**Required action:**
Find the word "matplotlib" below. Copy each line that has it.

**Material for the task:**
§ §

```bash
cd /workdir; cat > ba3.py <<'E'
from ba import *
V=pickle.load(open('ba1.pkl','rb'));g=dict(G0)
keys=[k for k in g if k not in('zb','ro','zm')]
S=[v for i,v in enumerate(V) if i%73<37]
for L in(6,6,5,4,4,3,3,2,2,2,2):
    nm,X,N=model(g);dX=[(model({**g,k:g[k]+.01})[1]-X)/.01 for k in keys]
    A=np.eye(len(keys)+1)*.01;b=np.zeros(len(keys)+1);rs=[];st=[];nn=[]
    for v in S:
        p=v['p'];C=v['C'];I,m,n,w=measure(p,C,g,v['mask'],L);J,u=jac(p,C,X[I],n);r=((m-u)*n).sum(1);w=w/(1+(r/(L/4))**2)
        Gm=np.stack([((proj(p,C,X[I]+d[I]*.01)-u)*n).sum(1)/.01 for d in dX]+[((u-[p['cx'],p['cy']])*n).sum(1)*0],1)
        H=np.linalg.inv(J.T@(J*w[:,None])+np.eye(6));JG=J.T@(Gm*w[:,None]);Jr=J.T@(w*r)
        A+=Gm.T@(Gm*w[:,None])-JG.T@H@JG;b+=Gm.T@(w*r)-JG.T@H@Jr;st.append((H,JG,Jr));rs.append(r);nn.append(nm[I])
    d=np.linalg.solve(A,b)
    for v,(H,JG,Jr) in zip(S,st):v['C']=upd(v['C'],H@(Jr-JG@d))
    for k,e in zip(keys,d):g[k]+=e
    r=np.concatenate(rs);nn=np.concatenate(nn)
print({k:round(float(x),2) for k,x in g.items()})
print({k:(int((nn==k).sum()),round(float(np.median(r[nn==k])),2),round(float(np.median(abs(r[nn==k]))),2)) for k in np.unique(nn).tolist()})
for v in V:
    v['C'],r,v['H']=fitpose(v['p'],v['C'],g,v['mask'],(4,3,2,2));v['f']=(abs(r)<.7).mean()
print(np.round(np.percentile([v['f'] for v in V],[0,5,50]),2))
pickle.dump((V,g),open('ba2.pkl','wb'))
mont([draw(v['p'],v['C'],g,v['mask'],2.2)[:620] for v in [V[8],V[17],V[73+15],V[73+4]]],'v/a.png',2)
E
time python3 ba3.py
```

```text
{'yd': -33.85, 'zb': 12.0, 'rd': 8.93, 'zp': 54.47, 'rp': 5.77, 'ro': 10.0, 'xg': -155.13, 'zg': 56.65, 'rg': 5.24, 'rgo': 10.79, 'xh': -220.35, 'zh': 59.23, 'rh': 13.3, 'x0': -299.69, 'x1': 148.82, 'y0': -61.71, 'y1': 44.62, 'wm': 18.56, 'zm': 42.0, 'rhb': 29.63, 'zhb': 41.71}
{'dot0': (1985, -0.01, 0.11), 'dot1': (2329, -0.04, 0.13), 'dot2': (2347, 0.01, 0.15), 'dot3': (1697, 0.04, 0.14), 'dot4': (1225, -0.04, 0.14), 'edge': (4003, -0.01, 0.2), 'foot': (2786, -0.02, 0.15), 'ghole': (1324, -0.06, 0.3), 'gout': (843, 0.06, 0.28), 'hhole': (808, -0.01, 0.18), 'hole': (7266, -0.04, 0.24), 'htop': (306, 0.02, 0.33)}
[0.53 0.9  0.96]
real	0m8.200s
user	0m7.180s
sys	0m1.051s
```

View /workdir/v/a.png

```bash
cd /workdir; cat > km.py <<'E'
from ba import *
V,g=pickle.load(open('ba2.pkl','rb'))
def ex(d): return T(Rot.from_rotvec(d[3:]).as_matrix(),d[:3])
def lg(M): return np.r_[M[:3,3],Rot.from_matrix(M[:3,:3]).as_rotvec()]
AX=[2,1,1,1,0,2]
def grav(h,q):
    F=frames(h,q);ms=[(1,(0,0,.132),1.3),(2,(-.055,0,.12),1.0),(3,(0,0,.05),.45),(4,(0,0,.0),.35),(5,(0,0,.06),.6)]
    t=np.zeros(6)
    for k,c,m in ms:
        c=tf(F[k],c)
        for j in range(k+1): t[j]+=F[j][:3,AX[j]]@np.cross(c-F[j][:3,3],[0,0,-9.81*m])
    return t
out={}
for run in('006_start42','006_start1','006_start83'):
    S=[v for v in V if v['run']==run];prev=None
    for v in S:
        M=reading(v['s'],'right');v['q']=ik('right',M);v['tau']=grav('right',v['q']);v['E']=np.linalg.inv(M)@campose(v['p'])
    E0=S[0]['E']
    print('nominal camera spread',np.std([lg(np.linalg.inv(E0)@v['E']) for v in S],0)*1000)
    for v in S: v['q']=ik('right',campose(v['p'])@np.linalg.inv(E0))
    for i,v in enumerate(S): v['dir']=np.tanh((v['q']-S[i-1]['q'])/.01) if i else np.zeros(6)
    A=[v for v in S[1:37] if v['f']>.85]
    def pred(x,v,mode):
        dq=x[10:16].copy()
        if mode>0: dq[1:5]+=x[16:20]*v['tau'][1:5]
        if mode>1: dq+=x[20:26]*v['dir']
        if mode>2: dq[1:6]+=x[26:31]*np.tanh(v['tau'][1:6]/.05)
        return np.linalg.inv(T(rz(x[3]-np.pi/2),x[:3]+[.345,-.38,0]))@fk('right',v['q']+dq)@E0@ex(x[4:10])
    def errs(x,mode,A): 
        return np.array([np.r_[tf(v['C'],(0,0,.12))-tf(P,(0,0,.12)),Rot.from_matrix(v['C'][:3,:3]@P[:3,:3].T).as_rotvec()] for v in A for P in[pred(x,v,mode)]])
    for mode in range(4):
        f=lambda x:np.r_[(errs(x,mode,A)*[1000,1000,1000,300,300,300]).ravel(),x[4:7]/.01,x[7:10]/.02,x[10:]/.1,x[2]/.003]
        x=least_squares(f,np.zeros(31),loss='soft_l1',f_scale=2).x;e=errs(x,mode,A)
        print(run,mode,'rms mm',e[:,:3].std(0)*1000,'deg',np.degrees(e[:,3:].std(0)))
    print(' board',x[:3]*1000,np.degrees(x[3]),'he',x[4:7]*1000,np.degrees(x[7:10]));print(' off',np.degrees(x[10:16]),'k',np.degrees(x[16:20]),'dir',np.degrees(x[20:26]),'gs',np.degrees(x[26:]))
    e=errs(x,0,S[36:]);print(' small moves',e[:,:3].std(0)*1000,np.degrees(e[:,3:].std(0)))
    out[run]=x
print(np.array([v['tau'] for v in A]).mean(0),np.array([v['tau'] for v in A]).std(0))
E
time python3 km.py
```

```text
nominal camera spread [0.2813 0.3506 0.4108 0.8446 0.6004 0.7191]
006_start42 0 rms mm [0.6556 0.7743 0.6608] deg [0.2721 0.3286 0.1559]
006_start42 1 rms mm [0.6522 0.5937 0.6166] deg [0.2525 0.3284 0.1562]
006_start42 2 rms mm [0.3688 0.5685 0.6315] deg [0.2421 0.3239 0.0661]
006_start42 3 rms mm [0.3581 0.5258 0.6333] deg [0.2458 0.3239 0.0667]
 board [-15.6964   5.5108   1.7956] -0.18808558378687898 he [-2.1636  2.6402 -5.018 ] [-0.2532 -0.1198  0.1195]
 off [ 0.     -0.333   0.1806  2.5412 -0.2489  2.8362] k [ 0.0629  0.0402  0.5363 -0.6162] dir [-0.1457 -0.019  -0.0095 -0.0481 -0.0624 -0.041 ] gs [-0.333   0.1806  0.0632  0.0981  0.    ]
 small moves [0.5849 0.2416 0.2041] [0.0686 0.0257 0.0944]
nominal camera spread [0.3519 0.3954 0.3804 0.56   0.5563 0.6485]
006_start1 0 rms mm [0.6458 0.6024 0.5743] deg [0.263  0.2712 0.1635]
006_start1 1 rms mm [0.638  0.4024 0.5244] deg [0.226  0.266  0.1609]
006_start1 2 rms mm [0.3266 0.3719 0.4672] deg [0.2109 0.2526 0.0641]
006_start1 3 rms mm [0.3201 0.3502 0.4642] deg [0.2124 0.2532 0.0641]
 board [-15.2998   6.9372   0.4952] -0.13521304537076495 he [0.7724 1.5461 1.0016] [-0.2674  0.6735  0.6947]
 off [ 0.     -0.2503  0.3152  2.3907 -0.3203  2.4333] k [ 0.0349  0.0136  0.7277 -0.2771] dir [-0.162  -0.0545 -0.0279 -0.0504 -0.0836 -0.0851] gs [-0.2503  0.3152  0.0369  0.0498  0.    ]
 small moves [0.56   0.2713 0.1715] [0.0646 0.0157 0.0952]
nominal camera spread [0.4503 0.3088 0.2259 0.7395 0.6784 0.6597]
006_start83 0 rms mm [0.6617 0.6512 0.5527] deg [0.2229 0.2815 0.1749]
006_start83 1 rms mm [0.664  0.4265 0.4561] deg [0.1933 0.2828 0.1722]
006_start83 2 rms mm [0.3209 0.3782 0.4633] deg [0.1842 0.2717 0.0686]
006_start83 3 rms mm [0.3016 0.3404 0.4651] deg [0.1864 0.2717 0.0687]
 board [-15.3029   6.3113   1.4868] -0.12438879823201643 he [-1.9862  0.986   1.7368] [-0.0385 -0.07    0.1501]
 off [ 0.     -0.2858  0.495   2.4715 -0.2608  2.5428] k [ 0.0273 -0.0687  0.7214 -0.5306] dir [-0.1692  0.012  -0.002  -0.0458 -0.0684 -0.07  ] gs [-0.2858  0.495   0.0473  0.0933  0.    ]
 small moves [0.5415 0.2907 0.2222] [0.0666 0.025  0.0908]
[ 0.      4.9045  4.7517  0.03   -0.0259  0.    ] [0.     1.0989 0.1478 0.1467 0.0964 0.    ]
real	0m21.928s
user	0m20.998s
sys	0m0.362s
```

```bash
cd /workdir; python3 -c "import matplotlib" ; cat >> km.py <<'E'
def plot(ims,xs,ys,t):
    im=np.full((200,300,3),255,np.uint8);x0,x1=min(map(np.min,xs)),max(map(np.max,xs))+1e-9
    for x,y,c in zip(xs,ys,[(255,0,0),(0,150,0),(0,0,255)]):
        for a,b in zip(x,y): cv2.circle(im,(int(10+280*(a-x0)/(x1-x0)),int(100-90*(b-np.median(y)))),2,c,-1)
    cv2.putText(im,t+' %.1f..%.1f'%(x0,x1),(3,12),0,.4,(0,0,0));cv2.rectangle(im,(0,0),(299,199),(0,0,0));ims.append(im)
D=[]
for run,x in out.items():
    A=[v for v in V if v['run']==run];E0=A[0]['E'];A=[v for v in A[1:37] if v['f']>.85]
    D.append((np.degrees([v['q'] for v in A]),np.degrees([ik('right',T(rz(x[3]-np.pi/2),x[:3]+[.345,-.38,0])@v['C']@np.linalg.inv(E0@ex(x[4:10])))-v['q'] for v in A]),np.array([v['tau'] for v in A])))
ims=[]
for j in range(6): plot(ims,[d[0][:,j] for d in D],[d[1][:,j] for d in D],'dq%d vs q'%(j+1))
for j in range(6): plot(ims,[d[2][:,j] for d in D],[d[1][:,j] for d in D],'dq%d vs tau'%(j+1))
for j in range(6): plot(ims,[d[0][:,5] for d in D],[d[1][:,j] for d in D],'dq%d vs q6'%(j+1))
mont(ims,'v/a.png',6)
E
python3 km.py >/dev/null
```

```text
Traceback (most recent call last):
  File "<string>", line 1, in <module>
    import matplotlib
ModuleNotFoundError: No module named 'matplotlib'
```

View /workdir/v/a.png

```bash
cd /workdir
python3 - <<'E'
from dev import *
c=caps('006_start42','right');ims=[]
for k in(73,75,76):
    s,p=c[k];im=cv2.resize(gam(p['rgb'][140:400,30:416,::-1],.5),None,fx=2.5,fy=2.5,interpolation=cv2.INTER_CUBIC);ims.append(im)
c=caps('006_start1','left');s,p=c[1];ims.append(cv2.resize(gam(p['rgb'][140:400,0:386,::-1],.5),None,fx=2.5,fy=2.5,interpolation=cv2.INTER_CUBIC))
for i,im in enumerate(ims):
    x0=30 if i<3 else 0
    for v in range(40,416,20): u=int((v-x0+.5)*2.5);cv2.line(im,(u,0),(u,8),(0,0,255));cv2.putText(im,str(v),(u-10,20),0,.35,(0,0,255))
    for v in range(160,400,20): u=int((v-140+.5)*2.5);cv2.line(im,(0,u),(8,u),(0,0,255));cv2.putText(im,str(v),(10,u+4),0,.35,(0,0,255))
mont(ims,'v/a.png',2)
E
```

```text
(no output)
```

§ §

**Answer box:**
cd /workdir; python3 -c "import matplotlib" ; cat >> km.py <<'E'
    import matplotlib
ModuleNotFoundError: No module named 'matplotlib'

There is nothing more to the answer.